Information About Sarbanes Oxley Act Of 2002
Senator Paul Sarbanes and a representative, Michael G. Oxley, formulated a law which was named in their honor. The act was signed as a law on the 30th of Jul of 2002 and came to be known as the Sarbanes Oxley act of 2002. It is also known by various other names like the Investor Protection act of 2002 and the Public Company accounting reform. The law was formulated as a result of wide spread dissent amongst investors. The investors were losing faith in the financial system owing to a large number of scandals which were both corporate and related to accounting along with various mal practices which had engulfed the system. The act is abbreviated as SOX and Sarbox. The act became a law after winning by a majority of 423 to 2 votes. It affected almost all major companies like Enron, WorldCom, and Tyco International.
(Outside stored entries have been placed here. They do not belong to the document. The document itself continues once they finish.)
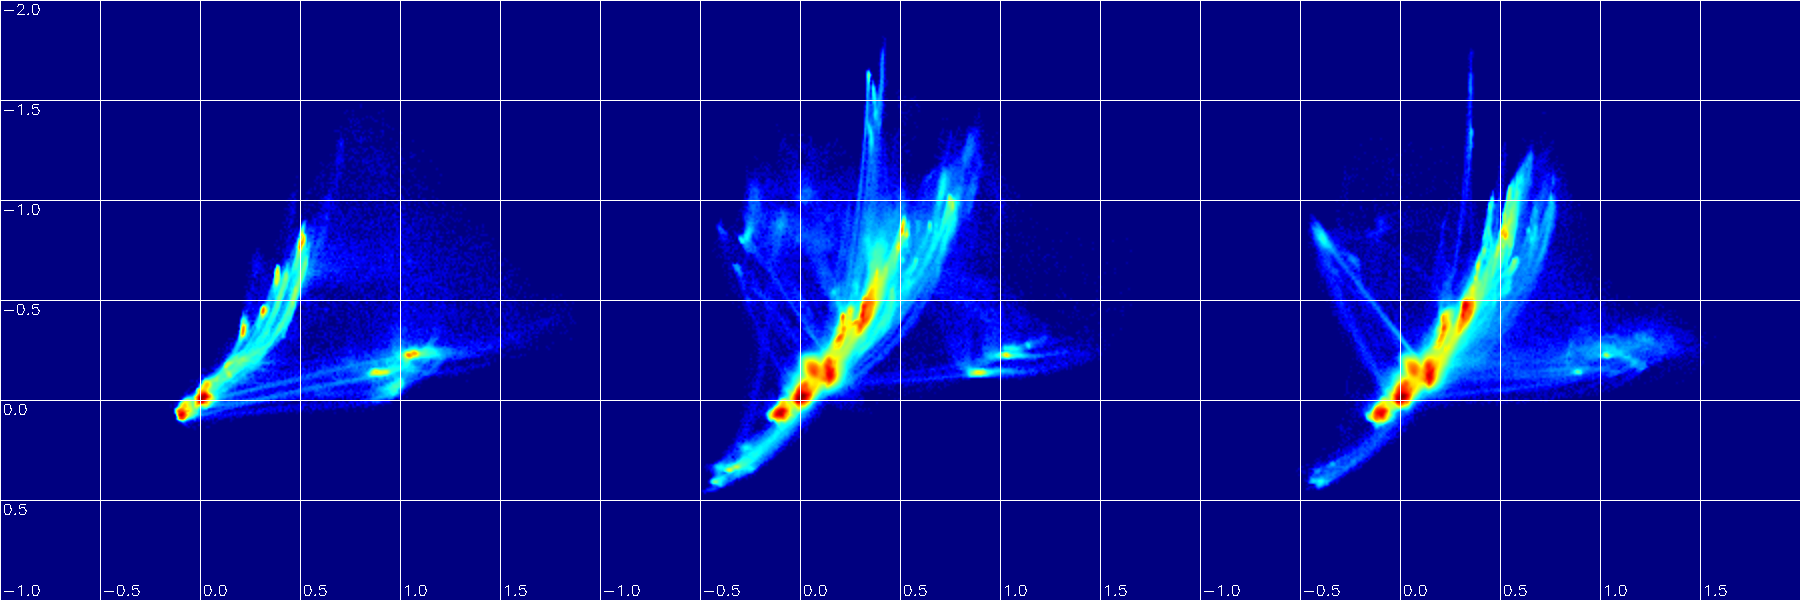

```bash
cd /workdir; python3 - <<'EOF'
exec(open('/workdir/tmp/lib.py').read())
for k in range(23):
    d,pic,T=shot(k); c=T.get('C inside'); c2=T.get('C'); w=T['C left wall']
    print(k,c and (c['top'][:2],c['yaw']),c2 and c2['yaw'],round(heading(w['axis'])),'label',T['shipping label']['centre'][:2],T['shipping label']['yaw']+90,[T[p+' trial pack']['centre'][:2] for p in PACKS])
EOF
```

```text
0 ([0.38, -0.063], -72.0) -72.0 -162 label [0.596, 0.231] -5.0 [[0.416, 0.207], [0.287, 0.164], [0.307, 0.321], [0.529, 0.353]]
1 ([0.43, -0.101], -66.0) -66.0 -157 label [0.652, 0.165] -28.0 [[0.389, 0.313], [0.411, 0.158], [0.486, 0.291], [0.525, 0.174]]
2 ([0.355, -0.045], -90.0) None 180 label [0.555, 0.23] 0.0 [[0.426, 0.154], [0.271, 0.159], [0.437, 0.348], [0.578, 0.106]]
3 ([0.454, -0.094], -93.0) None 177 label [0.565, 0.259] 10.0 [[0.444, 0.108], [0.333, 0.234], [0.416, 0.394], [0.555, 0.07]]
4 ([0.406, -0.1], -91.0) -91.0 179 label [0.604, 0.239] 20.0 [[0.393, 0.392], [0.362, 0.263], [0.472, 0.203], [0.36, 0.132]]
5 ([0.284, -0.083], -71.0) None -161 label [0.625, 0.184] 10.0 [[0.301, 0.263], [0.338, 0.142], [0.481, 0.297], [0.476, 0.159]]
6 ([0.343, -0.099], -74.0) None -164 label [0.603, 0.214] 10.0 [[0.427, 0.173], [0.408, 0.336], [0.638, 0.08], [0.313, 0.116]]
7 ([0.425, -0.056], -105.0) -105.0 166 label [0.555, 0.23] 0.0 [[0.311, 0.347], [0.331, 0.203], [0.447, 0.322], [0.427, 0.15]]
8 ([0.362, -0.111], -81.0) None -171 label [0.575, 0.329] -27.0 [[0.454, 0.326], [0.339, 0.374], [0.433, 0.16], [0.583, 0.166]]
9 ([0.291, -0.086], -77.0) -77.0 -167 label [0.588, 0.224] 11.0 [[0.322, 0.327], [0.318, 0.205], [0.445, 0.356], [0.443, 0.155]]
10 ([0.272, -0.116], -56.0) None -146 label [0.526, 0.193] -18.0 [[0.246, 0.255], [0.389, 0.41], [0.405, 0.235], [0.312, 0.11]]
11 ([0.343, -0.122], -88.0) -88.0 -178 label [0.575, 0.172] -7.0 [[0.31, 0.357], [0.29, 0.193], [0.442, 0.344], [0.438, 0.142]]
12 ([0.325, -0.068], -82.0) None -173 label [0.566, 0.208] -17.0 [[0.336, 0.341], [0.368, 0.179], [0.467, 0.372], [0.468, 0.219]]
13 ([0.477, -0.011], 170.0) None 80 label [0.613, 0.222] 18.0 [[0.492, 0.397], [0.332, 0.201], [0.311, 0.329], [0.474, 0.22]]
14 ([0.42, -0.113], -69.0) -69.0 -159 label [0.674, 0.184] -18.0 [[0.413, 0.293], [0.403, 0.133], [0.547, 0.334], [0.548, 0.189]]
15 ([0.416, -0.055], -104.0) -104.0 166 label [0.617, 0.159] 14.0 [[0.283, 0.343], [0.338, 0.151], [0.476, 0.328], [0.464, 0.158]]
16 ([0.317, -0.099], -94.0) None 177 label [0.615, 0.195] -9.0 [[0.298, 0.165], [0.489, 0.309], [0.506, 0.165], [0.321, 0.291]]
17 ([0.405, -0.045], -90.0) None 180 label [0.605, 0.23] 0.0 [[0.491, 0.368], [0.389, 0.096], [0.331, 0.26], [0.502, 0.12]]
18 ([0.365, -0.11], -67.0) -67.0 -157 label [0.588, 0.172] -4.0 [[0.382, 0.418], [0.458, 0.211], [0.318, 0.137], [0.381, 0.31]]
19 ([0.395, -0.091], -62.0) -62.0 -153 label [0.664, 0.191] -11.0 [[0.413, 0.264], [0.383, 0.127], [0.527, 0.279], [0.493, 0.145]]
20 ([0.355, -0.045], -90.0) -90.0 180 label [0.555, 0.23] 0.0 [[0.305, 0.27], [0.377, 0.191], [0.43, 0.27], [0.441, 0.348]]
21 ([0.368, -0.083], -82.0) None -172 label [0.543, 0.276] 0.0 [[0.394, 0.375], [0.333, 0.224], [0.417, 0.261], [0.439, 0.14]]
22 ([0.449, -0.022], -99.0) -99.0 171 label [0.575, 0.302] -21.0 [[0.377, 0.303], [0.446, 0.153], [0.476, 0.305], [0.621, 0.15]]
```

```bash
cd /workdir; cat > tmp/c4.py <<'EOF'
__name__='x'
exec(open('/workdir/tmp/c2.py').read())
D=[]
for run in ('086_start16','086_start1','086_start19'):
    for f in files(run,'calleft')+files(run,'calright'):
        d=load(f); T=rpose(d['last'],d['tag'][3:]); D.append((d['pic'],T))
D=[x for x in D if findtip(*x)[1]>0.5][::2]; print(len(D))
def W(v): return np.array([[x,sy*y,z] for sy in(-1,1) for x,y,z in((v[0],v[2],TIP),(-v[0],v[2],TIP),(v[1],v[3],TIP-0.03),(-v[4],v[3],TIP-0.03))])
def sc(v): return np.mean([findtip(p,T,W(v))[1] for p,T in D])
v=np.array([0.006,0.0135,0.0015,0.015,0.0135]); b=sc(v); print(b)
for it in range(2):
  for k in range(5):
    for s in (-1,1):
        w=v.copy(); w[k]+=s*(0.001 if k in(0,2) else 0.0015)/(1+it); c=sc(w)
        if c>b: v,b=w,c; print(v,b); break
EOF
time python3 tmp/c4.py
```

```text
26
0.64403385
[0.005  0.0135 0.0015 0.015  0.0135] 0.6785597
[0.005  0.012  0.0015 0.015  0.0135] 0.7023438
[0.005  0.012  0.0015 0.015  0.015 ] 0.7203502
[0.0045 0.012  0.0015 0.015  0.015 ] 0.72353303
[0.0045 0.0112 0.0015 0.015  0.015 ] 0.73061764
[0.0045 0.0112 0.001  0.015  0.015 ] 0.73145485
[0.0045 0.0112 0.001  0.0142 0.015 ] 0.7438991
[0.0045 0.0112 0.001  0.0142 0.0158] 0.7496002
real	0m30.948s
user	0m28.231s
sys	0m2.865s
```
The Sarbanes Oxley act of 2002 included had eleven (11) sections. The sections are:
- Section I - Public Company Accounting Oversight Board (PCAOB): the first section was instrumental in establishing the PCAOB. The PCAOB provides independent over sights of accounting firms of the public sector along with various and diversified audits. It is also responsible for the creation of centralized over sight boards and the registering of various and diversified audits. Section I consists of 9 sub sections.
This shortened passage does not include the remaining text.